In 1797, with the French domination of Napoleon Bonaparte the various villages and country locations are set up in small municipalities (Baranzuolo, Calvari, Camposasco, Certenoli and Romaggi) from December 2nd becoming part of the Department of the Gulf of Tigullio, with capital Rapallo, in the Ligurian Republic annexed to the First French Empire. From 28 April 1798, with the new French regulations, San Colombano come into the IV Canton, capital Santa Maria Camposasco in Fossa di Peirani, under the Jurisdiction of Entella, and since 1803 the main center of the I Canton of Entella in the Jurisdiction of Entella. In this year were suppressed the two municipalities of Baranzolo and Calvari, aggregating them to San Colombano. In 1804, they merge with the municipality the centers of Camposasco, Certenoli and Romaggi; in 1805 a new revision of administrative boundaries will lead to assignment of the fractions of Celesia and Cichero to today's Municipality of Orero. From 13 June 1805 to 1814 it was be included in the Department of the Apennines. In 1815 it was be incorporated in the Kingdom of Sardinia, according to the decisions of the Congress of Vienna in 1814, and later in the Kingdom of Italy in 1861. From 1859 to 1926, the territory was included in the sixth district of Cicagna of the District of Chiavari in the Province of Genoa.

It took the final name of San Colombano Certenoli from 1863 after several years to reach an agreement between the nine municipal hamlets. It was choose to add the name Certenoli since the latter, known in Roman times under the name Certinulus, is the largest fraction of the municipality.

San Colombano Certenoli is among the cities decorated for Military Valour for the Liberation War because he was awarded the War Cross for Military Valour for the sacrifices of its people and its activities in the partisan struggle during the Second World War. In 1941, between the towns of Pian di Coreglia (Coreglia Ligure) and Calvari the Army Corps of Engineers of the barracks of Caperana (Chiavari) built the 52th concentration camp; in the period between 1941 and 8 September 1943, in the "Camp prisoners of war " were imprisoned about 15.000 persons, especially British or Commonwealth soldiers captured in Africa, for a maximum capacity setted to 4,000 people.
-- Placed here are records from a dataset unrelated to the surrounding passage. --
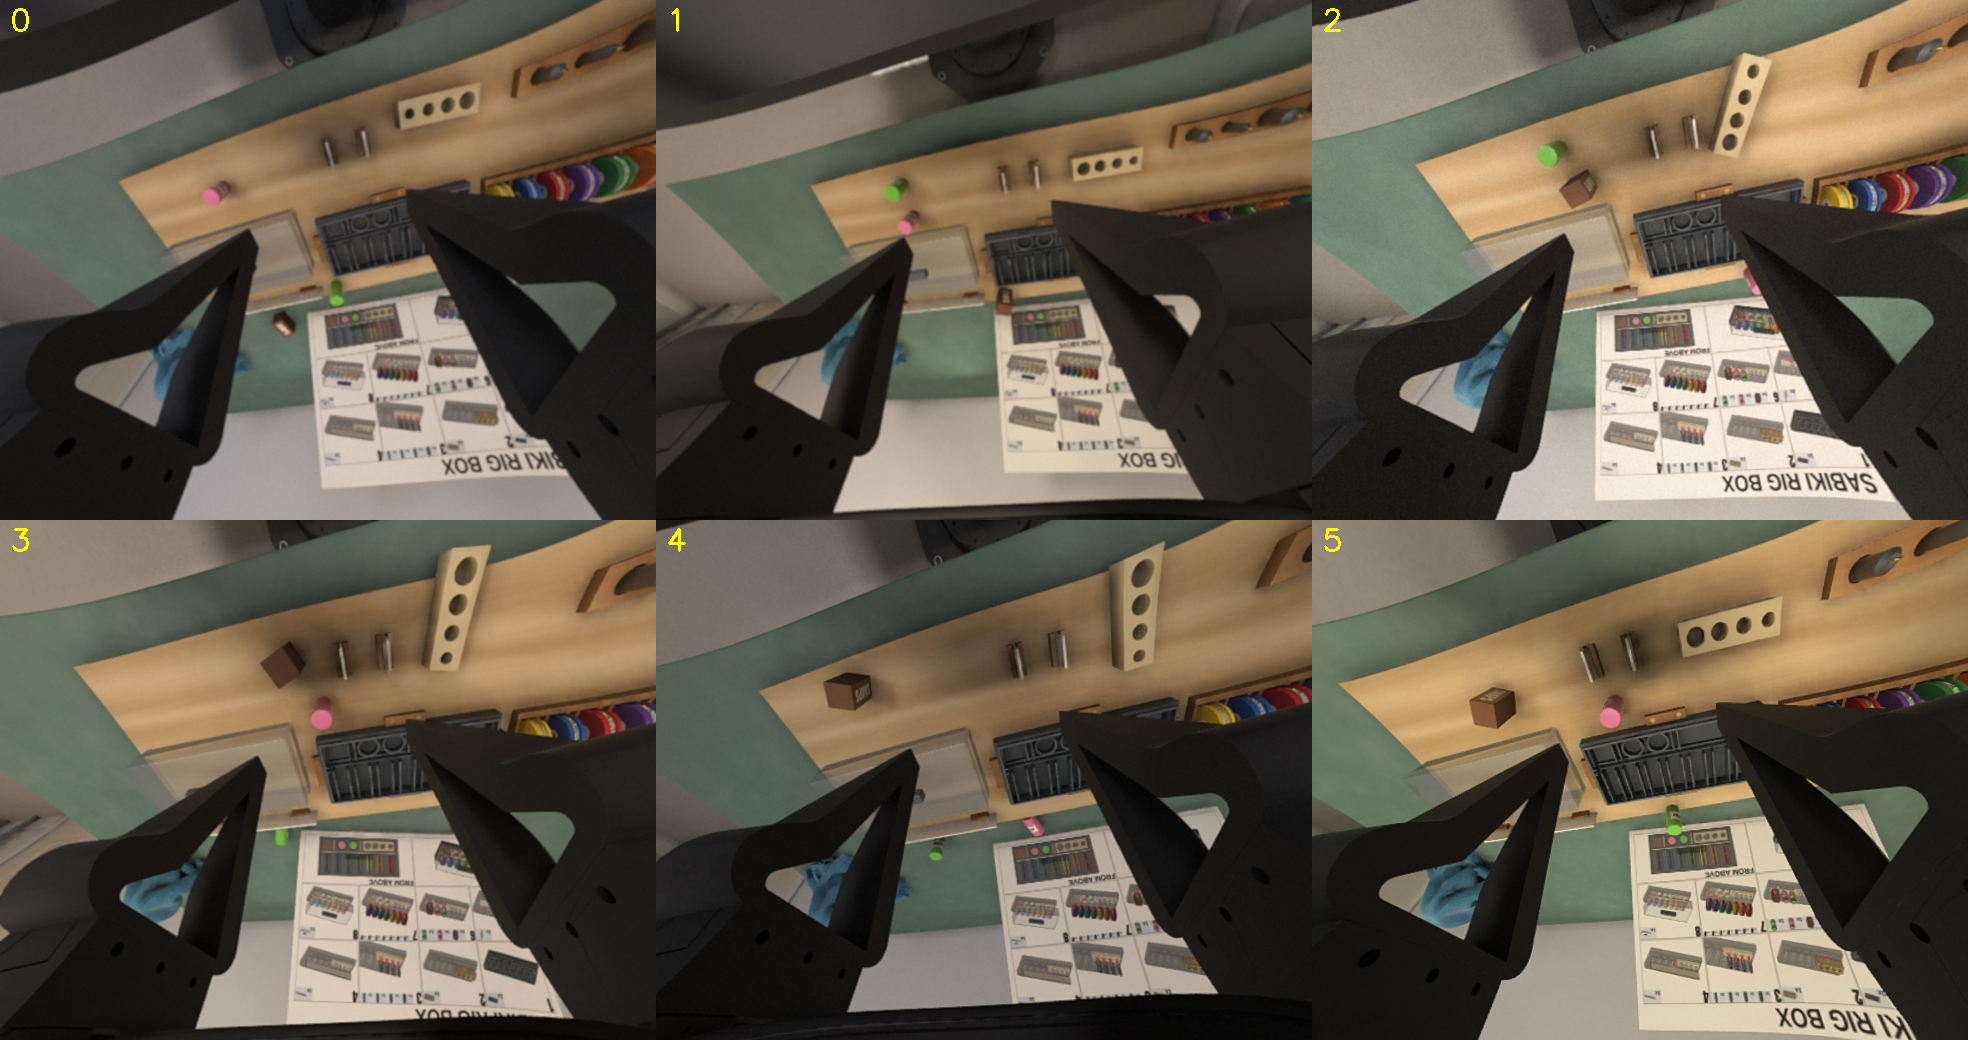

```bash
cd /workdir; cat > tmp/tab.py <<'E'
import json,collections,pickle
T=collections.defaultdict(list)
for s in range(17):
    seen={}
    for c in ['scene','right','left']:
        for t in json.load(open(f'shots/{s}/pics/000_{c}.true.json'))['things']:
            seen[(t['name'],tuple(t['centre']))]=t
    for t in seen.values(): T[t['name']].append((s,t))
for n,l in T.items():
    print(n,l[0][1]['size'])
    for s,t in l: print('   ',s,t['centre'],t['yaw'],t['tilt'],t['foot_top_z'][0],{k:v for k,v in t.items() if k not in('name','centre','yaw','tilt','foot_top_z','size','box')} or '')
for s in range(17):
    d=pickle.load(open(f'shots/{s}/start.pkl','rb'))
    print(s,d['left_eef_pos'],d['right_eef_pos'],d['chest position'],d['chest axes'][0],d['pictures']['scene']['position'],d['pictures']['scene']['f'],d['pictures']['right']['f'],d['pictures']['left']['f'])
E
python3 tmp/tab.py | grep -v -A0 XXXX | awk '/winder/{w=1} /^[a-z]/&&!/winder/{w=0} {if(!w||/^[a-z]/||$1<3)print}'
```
In 1943, during the Resistance, Cichero gave its name to one of the most famous Garibaldi partisan brigades who fought in the heights of Genoa. The brigade moved in November 1943 to Cichero because the group, rapidly increasing, had become too conspicuous. In March 1944, the Group of the Monte Antola, known as Detachment La Scintilla, merged in Cichero, necessitating a reorganization of the band, which has become of considerable size. The group is divided into three detachments, one of which, called Severino, will remain in Cichero. The group was also distinguished by an excellent relationship with the population of the valley in which he had to fight, thanks to the fact that he always watched over groups of stragglers devoted more to the looting that to the guerrilla warfare(look at the video of Marco Rinaldi which tells of the "Code of Cichero",and the video of VideoGraph which tells of some interviews to partisans of Severino detachment, both in Italian).

The people, especially in the valley Cichero, also suffered a disastrous Nazi-Fascist "combing" between 16 and 19 July 1944 which led the killing with the shooting of seven supporters.